UK MIFIR product governance / Professional investors and ECPs only target market – Solely for the purposes of each manufacturer’s product approval process, the target market assessment in respect of the Bonds has led to the conclusion that: (i) the target market for the Bonds is only eligible counterparties, as defined in the FCA Handbook Conduct of Business Sourcebook  and professional clients, as defined in Regulation (EU) No 600/2014 as it forms part of domestic law by virtue of the European Union (Withdrawal) Act 2018 ("UK MIFIR"); and (ii) all channels for distribution of the Bonds to eligible counterparties and professional clients are appropriate. Any person subsequently offering, selling or recommending the Bonds (a “distributor”) should take into consideration the manufacturers’ target market assessment; however, a distributor subject to FCA Handbook Product Intervention and Product Governance Sourcebook is responsible for undertaking its own target market assessment in respect of the Bonds (by either adopting or refining the manufacturers’ target market assessment) and determining appropriate distribution channels.

 

France

The Bonds and the Shares have not been and will not be offered or sold or cause to be offered or sold, directly or indirectly, to the public in France other than to qualified investors. Any offer or sale of the Bonds or the Shares and distribution of any offering material relating to the Bonds or the Equity Placement have been and will be made in France only to qualified investors (investisseurs qualifiés), as defined in article 2 point (e) of the Prospectus Regulation, and in accordance with Article L.411-2 1° of the French monetary and financial code (Code monétaire et financier).

 

United Kingdom

This press release is addressed and directed only (i) to persons located outside the United Kingdom, (ii) to investment professionals as defined in Article 19(5) of the Financial Services and Markets Act 2000 (Financial Promotion) Order 2005, as amended (the “Order”), (iii) to high net worth companies, and other persons to whom it may lawfully be communicated, falling within by Article 49(2) (a) to (d) of the Order (the persons mentioned in paragraphs (i), (ii) and (iii) all deemed relevant persons (the “Relevant Persons”)). The Bonds and, as the case may be, the shares to be delivered upon exercise of the conversion rights (the “Financial Instruments”), are intended only for Relevant Persons and any invitation, offer or agreement related to the subscription, tender, or acquisition of the Financial Instruments may be addressed and/or concluded only with Relevant Persons. All persons other than Relevant Persons must abstain from using or relying on this document and all information contained therein.

 

This press release is not a prospectus which has been approved by the Financial Conduct Authority or any other United Kingdom regulatory authority for the purposes of Section 85 of the Financial Services and Markets Act 2000.

 

United States of America

This press release may not be released, published or distributed in or into the United States.
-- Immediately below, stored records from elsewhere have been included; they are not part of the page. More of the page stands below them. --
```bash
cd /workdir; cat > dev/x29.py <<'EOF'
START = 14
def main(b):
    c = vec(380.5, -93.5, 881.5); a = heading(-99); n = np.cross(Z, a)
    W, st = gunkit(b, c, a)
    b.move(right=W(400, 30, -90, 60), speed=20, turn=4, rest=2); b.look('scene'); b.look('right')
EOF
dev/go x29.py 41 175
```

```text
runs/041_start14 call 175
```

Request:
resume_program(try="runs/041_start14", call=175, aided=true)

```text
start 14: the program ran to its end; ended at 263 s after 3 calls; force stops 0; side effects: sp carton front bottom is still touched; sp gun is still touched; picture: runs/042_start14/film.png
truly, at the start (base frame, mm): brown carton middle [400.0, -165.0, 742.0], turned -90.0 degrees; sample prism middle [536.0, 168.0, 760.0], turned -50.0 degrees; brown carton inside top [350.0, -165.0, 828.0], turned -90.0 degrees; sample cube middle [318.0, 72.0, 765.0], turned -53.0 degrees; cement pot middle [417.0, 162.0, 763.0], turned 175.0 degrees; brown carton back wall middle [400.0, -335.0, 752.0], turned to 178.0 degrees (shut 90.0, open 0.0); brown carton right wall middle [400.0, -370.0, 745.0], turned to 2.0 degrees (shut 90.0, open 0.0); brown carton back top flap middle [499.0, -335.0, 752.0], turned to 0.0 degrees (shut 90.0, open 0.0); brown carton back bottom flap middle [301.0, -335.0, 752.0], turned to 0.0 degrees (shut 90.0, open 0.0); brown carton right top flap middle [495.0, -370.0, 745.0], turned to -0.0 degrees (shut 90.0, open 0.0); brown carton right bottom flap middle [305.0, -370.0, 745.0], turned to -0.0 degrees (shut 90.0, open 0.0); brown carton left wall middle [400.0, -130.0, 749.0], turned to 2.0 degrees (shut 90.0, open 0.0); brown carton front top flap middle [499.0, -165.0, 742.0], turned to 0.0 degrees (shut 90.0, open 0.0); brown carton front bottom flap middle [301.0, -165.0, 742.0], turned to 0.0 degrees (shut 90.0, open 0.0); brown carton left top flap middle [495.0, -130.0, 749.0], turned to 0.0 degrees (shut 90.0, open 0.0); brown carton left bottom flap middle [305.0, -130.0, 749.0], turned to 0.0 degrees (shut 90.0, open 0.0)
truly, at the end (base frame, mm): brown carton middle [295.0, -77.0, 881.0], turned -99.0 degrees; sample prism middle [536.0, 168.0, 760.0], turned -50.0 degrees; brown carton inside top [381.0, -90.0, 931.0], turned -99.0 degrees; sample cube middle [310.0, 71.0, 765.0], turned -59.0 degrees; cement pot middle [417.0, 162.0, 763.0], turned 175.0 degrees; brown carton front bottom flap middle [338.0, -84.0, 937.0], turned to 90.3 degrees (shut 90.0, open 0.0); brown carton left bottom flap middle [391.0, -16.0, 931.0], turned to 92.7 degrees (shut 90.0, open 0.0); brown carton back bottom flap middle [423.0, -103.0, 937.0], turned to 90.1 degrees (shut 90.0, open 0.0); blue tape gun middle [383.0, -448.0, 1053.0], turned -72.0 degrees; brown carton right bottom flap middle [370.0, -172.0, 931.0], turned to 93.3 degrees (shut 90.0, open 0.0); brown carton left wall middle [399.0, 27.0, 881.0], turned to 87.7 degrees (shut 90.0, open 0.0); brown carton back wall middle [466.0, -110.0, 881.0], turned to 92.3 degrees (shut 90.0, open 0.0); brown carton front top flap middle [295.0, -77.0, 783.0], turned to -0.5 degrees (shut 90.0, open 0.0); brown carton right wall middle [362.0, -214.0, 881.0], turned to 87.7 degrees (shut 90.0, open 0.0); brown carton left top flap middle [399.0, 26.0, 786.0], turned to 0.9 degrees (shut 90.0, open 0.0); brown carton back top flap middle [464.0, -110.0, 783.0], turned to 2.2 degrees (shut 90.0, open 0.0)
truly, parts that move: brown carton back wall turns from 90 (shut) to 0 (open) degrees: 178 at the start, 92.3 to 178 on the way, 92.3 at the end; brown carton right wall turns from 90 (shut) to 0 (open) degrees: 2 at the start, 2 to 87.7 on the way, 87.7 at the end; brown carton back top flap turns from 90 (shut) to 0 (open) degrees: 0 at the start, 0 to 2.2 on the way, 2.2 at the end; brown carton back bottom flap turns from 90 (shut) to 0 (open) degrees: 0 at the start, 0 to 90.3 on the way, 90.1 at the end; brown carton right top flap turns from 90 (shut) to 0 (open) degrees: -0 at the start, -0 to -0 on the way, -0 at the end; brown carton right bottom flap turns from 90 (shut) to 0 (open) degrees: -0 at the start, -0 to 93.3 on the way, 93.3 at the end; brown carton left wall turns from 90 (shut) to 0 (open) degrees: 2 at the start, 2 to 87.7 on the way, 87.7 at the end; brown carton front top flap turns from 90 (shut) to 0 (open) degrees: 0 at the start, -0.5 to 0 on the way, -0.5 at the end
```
The Bonds and the Shares described in this press release have not been, and will not be, registered under the U.S. Securities Act of 1933, as amended (the “Securities Act”), or the securities laws of any state of the United States, and such securities may not be offered, sold, pledged or otherwise transferred in the United States absent registration under the Securities Act or pursuant to an available exemption from, or in a transaction not subject to, the registration requirements thereof and applicable state or local securities laws. The securities of ENGIE have not been and will not be registered under the Securities Act and ENGIE does not intend to make a public offer of its securities in the United States. Terms used in this paragraph have the meanings given to them by Regulation S under the Securities Act.

 

Australia, Canada and Japan

The Bonds and the Shares may not and will not be offered, sold or purchased in Australia, Canada or Japan. The information contained in this press release does not constitute an offer of securities for sale in Australia, Canada or Japan.

The distribution of this press release in certain countries may constitute a breach of applicable law.